- Cromwell Township Location within the state of Minnesota Cromwell Township Cromwell Township (the United States)
- Coordinates: 46°56′31″N 96°21′13″W﻿ / ﻿46.94194°N 96.35361°W
- Country: United States
- State: Minnesota
- County: Clay

Area
- • Total: 33.7 sq mi (87.3 km^{2})
- • Land: 33.3 sq mi (86.2 km^{2})
- • Water: 0.42 sq mi (1.1 km^{2})
- Elevation: 1,161 ft (354 m)

Population (2000)
- • Total: 323
- • Density: 9.6/sq mi (3.7/km^{2})
- Time zone: UTC-6 (Central (CST))
- • Summer (DST): UTC-5 (CDT)
- FIPS code: 27-13798
- GNIS feature ID: 0663889

= Cromwell Township, Clay County, Minnesota =

Township in Minnesota, United States

Cromwell Township is a township in Clay County, Minnesota, United States. The population was 323 at the 2000 census.

Cromwell Township was named for Oliver Cromwell, a 17th-century English military and political leader.

==Geography==
According to the United States Census Bureau, the township has a total area of 33.7 sqmi, of which 33.3 sqmi is land and 0.4 sqmi (1.25%) is water.

==Demographics==
As of the census of 2000, there were 323 people, 108 households, and 92 families residing in the township. The population density was 9.7 PD/sqmi. There were 111 housing units at an average density of 3.3 /sqmi. The racial makeup of the township was 100.00% White. Hispanic or Latino of any race were 0.31% of the population.

There were 108 households, out of which 40.7% had children under the age of 18 living with them, 75.0% were married couples living together, 6.5% had a female householder with no husband present, and 13.9% were non-families. 11.1% of all households were made up of individuals, and 6.5% had someone living alone who was 65 years of age or older. The average household size was 2.99 and the average family size was 3.17.

In the township the population was spread out, with 30.0% under the age of 18, 7.1% from 18 to 24, 27.9% from 25 to 44, 26.6% from 45 to 64, and 8.4% who were 65 years of age or older. The median age was 37 years. For every 100 females, there were 108.4 males. For every 100 females age 18 and over, there were 111.2 males.

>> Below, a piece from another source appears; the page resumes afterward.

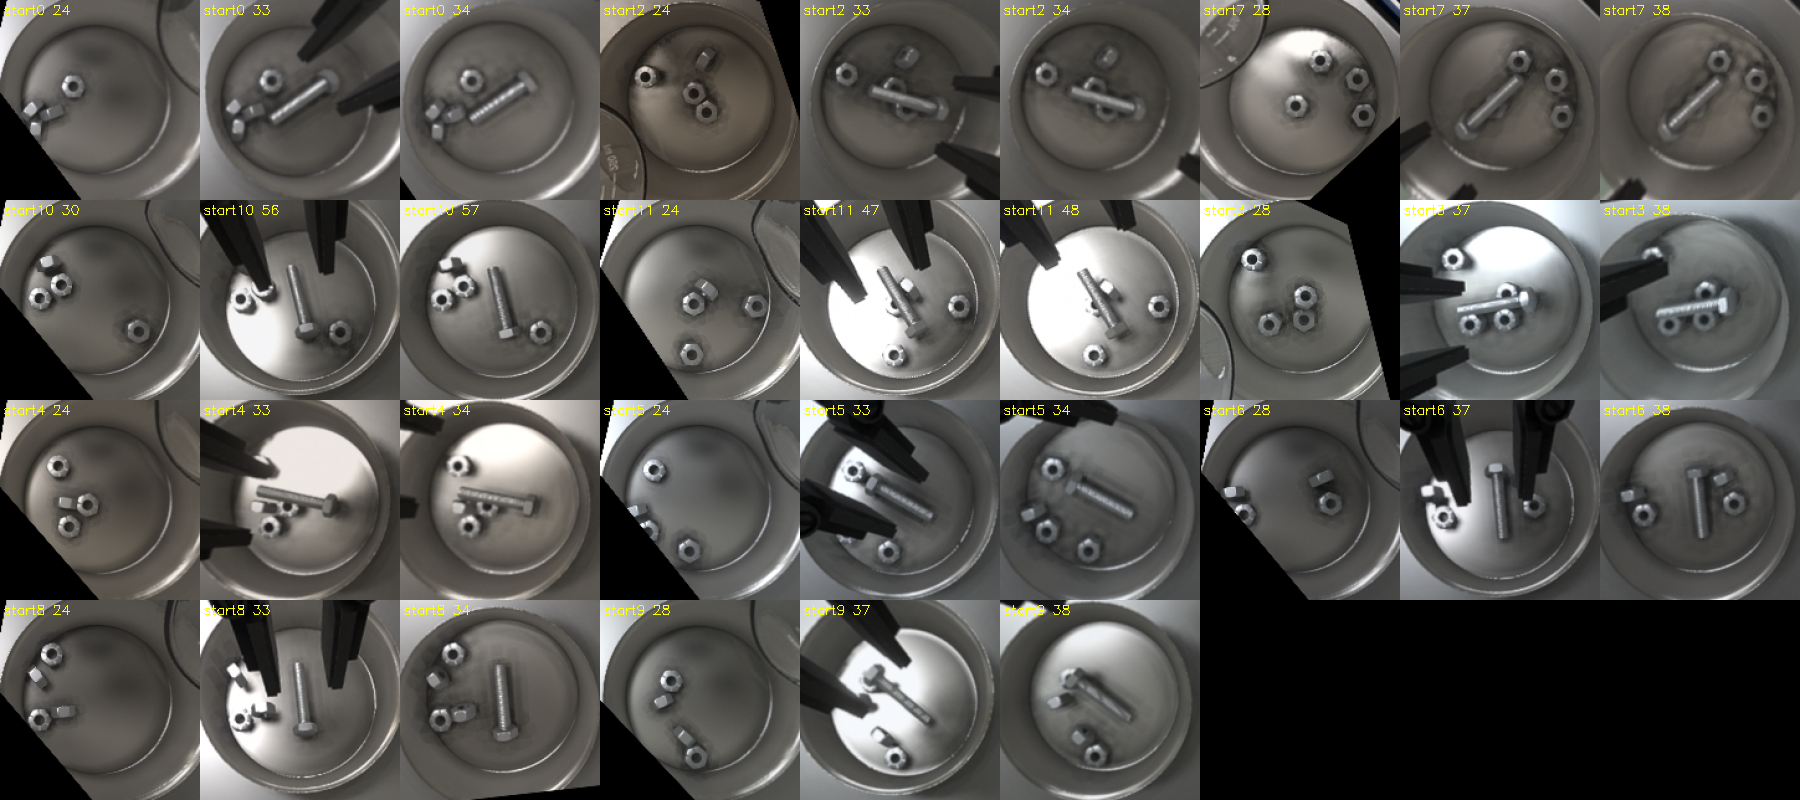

The median income for a household in the township was $47,292, and the median income for a family was $47,708. Males had a median income of $32,083 versus $21,250 for females. The per capita income for the township was $20,993. About 4.1% of families and 4.3% of the population were below the poverty line, including 4.9% of those under age 18 and 14.3% of those age 65 or over.